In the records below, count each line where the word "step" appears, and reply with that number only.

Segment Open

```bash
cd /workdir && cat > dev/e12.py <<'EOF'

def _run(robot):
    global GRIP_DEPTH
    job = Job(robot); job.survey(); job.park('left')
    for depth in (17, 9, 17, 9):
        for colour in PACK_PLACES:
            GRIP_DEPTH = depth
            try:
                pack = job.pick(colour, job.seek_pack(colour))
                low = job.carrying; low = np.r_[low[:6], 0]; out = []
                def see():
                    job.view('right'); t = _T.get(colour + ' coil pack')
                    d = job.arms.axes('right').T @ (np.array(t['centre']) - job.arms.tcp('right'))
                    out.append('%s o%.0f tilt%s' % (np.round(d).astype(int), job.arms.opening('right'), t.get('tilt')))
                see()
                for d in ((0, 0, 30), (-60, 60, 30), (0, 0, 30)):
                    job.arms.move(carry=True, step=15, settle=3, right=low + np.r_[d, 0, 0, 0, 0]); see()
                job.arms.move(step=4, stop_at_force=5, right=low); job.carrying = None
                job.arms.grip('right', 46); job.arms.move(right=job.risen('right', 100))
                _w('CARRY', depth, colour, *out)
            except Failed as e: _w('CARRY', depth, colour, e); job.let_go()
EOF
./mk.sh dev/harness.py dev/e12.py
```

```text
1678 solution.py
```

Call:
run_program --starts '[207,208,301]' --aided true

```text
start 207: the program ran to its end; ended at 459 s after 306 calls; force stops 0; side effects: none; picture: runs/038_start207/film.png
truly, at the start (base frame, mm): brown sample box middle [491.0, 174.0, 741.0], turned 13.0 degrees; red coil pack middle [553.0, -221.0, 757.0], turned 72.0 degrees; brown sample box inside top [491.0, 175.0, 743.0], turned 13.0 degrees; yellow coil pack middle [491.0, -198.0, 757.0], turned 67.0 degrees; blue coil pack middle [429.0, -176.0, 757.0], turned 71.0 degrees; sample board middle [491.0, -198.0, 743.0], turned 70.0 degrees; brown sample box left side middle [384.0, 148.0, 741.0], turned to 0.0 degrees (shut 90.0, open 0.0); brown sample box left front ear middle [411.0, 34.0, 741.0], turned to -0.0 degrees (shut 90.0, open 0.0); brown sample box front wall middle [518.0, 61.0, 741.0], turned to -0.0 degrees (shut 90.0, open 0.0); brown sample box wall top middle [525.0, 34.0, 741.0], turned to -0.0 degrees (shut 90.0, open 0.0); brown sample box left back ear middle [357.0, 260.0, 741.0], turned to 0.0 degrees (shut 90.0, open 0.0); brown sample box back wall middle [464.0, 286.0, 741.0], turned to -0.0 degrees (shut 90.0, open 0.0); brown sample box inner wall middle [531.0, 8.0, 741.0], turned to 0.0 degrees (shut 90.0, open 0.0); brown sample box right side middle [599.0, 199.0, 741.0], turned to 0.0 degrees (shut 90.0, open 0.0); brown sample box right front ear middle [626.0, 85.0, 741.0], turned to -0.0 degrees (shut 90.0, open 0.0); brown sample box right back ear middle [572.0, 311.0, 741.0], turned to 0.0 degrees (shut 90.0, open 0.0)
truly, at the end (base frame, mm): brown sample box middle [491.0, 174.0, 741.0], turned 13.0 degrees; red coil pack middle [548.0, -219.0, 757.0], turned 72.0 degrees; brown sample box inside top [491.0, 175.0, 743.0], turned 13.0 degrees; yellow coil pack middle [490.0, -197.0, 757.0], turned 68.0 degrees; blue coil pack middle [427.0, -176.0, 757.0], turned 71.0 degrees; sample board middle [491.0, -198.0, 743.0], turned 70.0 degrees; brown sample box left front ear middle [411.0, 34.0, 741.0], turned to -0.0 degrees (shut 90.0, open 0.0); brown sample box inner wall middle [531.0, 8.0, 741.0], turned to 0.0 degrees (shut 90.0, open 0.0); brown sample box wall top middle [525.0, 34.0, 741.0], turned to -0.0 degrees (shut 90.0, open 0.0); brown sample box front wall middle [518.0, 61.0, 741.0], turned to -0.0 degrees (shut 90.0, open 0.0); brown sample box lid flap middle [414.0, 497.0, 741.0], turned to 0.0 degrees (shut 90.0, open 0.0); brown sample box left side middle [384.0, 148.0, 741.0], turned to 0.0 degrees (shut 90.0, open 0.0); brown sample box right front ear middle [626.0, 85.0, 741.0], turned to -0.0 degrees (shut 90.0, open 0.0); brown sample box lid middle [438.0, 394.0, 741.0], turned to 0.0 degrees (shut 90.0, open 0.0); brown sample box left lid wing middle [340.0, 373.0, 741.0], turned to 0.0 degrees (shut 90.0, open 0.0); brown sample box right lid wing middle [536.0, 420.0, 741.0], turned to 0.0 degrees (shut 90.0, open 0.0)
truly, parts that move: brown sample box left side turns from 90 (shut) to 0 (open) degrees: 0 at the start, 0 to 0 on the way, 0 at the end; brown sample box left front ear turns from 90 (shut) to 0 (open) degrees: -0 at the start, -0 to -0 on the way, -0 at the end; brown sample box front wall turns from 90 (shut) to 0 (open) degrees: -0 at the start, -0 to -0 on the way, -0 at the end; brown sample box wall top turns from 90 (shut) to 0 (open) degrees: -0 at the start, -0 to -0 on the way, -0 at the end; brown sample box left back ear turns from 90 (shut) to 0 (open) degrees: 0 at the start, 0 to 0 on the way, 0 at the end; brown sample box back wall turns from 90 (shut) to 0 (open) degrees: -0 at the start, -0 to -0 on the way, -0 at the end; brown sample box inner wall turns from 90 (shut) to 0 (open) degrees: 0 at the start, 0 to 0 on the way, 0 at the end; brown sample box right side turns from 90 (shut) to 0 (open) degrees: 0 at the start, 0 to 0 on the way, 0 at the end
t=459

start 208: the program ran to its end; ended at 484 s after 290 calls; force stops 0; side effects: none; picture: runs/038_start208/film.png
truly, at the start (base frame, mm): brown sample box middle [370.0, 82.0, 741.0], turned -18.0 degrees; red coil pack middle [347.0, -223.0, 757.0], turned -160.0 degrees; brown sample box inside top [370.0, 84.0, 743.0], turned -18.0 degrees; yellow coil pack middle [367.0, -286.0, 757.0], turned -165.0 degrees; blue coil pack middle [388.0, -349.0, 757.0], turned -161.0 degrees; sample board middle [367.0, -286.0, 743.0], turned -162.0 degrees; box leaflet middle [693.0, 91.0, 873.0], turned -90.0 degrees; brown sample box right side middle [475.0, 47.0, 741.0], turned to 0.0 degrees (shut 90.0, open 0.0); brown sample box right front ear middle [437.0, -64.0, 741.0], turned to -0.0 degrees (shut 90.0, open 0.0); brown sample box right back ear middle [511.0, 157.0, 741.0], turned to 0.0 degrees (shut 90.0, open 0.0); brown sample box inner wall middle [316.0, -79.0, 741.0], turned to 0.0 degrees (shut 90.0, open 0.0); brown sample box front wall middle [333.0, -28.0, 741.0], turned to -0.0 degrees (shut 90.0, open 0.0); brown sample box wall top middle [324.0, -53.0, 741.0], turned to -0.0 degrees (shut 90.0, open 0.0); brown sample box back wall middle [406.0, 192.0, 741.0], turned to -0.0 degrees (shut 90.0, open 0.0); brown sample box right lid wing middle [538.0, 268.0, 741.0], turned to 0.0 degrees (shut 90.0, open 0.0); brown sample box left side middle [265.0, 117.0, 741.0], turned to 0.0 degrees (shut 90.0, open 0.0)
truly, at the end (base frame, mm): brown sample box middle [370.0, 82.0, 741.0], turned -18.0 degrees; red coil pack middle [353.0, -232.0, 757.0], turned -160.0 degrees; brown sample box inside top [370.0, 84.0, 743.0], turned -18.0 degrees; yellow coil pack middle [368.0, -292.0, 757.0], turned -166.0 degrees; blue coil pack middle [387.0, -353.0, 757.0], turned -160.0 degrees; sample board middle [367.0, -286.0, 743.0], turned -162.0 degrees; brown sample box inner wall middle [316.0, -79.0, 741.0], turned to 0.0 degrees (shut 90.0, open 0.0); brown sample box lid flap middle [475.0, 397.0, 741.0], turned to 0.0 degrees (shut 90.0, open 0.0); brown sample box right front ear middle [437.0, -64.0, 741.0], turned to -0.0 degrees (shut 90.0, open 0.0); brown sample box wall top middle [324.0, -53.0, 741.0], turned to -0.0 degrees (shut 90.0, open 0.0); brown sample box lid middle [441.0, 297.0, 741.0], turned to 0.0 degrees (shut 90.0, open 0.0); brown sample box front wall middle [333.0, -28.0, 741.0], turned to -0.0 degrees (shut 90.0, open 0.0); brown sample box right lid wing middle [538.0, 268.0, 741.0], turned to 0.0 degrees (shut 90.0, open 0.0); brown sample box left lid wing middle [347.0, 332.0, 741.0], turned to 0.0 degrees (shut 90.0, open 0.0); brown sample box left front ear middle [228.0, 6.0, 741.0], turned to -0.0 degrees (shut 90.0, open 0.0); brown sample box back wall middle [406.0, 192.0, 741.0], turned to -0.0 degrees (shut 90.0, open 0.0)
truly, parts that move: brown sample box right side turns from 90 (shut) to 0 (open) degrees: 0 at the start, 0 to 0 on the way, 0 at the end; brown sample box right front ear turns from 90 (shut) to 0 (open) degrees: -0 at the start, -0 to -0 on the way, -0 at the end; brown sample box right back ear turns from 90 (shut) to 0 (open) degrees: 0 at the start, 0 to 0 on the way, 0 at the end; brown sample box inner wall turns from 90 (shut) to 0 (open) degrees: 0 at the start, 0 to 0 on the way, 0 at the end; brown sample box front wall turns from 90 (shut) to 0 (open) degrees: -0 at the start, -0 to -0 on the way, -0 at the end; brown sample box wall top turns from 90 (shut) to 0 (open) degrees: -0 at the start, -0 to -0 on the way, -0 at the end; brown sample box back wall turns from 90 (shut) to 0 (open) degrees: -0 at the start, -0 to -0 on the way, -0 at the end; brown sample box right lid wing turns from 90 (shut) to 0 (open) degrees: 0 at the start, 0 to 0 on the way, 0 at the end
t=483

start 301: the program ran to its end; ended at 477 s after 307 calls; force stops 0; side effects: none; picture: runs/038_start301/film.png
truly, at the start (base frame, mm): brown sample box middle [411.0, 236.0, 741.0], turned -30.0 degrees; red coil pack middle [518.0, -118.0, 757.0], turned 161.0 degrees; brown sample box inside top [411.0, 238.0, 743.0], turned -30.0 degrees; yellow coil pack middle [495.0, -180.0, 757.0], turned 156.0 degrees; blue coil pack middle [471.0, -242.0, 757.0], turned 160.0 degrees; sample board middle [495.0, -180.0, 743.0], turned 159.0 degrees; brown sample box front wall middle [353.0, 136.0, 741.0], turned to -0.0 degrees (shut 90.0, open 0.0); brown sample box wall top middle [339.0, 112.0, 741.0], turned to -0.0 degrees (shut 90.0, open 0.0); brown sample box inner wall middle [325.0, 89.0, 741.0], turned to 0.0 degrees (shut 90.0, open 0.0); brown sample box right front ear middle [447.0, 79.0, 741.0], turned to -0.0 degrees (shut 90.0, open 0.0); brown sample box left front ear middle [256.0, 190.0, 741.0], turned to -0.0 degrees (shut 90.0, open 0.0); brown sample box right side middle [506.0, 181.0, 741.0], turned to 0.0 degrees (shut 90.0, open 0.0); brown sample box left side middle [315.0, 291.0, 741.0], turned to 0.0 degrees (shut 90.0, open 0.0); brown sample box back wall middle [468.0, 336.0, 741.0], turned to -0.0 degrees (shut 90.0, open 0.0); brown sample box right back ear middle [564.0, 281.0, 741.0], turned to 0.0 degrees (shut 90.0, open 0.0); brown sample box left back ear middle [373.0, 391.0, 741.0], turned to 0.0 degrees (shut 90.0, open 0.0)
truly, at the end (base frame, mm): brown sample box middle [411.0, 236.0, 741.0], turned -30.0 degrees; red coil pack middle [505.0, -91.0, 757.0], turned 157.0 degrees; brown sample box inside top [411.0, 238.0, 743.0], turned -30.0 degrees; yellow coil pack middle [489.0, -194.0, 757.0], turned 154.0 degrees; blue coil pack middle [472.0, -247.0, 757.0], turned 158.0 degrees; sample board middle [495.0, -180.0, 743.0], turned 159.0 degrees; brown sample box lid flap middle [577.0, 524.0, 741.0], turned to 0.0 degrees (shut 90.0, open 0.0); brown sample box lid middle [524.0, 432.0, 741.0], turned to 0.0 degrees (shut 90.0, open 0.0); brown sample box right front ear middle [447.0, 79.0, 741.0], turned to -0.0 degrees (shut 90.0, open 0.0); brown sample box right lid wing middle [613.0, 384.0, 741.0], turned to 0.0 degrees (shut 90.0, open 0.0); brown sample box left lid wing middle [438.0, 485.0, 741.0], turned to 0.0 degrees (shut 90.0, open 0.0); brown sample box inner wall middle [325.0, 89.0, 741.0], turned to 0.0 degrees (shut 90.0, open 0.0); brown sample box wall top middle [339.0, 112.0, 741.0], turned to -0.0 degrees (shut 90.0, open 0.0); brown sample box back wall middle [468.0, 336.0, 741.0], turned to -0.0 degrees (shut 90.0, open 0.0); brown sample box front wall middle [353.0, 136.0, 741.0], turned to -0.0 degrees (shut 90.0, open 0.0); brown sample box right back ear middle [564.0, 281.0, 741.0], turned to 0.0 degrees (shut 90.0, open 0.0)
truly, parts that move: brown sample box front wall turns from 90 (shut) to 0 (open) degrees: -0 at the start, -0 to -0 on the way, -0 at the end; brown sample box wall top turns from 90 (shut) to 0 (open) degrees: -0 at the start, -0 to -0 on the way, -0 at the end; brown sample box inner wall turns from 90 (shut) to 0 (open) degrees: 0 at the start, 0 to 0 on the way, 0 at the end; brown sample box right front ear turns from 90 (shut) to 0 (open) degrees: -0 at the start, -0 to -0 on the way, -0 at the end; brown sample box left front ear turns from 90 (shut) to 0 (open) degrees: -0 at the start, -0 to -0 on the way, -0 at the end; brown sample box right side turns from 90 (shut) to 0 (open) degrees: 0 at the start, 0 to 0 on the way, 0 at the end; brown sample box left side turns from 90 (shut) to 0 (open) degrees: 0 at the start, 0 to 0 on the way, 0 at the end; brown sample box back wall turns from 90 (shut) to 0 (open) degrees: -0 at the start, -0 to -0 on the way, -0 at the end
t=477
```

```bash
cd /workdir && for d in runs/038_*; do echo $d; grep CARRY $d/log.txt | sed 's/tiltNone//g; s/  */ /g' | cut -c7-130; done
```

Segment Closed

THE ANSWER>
2